Recalled Matthew S. Holland:
“As we concluded, my father shared the following:
“‘Children, there was once a diligent farmer who tried to do everything right. He never worked on Sunday. He always paid his tithing. He regularly served others with kindness and generosity. But come October, his fall harvest was paltry. By contrast, his neighbor was a vain and worldly man. He worked every Sunday. He hoarded every dollar he ever made. He acquired additional lands through questionable means. Yet, come fall, the worldly farmer enjoyed a bumper crop. In his vanity, the worldly farmer gloated about this to his poor neighbor.’
“At this point in the story, my father’s voice broke and tears started to trickle down his face as he continued.
“‘The righteous farmer replied, ‘God does not settle his accounts in October.”
“Whatever other virtues my father had, the greatest source of his sweeping, righteous influence was his faith, his deep, rock-ribbed conviction that Jesus Christ is always and forever the unimaginably generous rewarder of them that diligently seek him. Nothing – absolutely nothing – could persuade him that God was anything other than a high priest of good things to come and that the restored gospel was a true gospel of happy endings, particularly for those who do their best to keep the commandments, receive their priesthood ordinances and honor their eternal covenants.
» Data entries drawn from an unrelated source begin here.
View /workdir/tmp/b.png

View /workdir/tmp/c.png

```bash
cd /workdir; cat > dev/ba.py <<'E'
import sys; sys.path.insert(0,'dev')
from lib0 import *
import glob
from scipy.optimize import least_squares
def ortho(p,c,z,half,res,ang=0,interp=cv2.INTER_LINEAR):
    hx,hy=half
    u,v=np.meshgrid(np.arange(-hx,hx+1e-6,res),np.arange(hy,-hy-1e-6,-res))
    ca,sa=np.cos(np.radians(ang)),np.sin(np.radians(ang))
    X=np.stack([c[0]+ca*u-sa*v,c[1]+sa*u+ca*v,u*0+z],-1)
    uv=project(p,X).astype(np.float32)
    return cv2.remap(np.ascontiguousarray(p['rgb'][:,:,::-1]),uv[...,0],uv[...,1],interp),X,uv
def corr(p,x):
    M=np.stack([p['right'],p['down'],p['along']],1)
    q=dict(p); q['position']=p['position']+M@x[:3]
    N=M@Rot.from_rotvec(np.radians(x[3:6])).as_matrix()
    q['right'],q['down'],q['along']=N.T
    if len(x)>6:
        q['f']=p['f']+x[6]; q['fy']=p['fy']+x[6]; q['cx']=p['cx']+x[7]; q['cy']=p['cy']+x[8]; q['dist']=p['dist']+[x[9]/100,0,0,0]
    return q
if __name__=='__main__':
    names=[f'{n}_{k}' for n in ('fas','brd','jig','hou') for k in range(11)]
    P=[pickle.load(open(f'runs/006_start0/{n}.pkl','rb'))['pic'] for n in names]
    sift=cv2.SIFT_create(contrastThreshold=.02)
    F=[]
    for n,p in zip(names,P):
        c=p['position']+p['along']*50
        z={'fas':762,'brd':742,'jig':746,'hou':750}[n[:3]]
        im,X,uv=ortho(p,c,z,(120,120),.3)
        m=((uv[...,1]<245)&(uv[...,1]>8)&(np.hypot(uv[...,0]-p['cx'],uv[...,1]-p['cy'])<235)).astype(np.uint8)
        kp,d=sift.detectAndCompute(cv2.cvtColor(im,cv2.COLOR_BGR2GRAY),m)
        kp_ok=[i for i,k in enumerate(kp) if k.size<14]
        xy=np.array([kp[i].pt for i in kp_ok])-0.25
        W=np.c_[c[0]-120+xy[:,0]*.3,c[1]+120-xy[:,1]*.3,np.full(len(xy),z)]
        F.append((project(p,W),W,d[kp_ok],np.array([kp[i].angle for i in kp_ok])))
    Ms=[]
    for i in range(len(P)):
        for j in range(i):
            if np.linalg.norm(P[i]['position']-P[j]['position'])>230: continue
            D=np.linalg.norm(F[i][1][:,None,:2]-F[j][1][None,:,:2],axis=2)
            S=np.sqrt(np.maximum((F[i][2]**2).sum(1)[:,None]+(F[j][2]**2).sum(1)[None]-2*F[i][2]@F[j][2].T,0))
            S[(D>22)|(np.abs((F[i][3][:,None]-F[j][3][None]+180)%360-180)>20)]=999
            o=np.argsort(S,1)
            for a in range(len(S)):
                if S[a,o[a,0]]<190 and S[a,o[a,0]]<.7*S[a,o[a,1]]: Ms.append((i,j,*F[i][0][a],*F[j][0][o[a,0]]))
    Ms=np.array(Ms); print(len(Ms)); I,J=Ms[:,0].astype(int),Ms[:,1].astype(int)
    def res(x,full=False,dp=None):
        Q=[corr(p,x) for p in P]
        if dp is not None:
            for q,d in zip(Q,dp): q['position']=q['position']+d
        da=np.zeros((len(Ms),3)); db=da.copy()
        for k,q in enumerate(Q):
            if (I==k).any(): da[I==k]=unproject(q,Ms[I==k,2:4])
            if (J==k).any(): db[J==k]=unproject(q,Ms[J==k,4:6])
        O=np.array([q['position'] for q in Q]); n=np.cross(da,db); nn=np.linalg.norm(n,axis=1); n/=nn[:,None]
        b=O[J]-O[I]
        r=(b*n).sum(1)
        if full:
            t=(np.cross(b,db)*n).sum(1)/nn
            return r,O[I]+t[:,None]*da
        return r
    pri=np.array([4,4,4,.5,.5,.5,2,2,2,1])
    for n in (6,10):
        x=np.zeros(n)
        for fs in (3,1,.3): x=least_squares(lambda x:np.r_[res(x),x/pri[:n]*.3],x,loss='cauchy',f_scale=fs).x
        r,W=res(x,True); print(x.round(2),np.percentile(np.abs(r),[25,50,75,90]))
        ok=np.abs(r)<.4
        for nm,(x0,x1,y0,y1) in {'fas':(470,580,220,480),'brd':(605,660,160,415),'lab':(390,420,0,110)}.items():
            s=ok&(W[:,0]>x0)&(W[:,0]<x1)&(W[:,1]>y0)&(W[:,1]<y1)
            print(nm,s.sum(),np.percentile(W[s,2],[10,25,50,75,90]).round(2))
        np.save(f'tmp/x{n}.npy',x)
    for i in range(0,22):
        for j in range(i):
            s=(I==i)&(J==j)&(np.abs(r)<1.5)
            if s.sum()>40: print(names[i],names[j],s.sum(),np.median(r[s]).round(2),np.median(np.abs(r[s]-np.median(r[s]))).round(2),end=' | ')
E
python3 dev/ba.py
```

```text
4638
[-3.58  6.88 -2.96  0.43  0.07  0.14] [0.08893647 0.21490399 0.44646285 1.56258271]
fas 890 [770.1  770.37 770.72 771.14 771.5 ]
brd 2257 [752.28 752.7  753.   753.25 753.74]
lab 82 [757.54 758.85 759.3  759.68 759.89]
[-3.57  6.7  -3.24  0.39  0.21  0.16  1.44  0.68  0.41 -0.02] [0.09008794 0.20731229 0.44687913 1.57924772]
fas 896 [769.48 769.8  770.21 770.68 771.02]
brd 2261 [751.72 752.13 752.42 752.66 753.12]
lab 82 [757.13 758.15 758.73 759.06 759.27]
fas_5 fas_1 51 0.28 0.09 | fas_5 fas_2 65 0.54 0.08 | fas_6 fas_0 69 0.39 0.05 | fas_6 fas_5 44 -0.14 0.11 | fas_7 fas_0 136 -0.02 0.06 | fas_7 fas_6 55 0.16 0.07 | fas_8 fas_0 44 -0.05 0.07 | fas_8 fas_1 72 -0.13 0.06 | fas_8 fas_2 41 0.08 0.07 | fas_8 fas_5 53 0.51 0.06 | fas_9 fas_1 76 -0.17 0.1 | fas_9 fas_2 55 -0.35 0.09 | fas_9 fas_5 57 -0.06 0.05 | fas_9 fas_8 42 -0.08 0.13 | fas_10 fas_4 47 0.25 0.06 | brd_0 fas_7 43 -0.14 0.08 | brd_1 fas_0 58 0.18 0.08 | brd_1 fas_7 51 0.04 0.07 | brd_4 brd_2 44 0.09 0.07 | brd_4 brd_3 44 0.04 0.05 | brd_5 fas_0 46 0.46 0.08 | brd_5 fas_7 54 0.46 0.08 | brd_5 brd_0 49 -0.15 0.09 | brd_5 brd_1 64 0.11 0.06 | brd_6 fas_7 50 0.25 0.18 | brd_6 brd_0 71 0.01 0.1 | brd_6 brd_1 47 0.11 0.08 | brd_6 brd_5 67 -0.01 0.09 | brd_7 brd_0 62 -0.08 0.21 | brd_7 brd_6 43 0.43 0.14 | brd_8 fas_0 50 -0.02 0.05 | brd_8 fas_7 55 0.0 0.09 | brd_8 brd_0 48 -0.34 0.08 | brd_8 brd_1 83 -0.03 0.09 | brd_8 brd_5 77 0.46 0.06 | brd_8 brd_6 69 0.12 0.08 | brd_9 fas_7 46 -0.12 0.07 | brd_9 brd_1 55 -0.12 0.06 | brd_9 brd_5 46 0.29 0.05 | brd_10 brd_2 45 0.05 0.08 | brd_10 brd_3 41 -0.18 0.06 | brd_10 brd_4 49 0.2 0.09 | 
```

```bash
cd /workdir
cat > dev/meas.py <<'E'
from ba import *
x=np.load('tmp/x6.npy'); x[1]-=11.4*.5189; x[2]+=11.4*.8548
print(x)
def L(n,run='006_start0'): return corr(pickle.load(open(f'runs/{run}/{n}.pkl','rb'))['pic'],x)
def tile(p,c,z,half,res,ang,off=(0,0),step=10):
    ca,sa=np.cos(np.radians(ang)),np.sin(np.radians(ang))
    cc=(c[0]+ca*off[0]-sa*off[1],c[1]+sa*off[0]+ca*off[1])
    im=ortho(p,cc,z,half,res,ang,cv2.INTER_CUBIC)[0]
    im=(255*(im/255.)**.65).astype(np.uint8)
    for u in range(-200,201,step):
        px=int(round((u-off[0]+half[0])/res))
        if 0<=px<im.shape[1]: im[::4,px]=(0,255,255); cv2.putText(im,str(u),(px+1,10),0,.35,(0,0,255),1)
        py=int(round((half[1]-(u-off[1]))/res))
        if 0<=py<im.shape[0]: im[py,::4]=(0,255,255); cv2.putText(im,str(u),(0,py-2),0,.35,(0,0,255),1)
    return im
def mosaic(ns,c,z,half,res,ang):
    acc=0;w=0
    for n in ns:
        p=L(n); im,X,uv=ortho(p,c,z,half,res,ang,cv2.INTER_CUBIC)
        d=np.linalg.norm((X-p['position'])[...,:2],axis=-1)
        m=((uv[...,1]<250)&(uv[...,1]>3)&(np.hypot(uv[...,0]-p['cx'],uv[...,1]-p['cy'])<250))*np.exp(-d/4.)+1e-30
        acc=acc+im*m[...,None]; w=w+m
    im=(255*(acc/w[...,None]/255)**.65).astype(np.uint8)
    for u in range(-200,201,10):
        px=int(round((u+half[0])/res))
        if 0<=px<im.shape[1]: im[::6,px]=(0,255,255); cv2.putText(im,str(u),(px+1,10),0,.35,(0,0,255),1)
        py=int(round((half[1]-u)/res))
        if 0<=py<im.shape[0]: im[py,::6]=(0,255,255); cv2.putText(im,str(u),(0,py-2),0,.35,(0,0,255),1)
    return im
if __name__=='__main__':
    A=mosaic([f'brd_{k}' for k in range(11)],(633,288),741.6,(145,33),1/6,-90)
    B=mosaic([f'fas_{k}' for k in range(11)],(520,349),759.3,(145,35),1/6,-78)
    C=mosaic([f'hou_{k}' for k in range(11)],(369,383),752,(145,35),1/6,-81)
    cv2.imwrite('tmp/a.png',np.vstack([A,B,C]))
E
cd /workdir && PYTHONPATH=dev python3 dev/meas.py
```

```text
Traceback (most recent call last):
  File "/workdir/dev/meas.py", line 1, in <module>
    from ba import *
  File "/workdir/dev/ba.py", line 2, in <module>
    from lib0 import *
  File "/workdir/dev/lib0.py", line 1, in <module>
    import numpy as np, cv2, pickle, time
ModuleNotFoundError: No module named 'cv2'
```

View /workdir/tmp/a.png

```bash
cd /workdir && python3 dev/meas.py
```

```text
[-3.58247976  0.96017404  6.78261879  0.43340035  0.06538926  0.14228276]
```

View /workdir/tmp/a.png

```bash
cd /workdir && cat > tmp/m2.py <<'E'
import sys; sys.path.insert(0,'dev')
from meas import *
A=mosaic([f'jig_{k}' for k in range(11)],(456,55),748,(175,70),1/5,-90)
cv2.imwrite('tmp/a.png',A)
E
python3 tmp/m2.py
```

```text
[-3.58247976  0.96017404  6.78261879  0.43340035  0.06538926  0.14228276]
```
“Such faith is the thing we all most need and the thing he most wanted to share.”
Matthew S. Holland said that 3:15 a.m. on Dec. 27, 2025, marked “the beginning of the happiest endings” for his father, who he called “the most deserving man I have ever known.”
The positive and inspiring adjectives that could be used to describe President Jeffrey R. Holland based on his children’s words are numerous. How lucky we would all be if when we left this Earth, the people we were closest to described us in the way that President Holland’s children described him.
The most important thing that could be said about President Holland would be from the Lord, who I – and I’m sure every other faithful Latter-day Saint – can well imagine saying to President Holland, “Well done, thou good and faithful servant: thou hast been faithful over a few things, I will make thee ruler over many things: enter thou into the joy of thy lord.”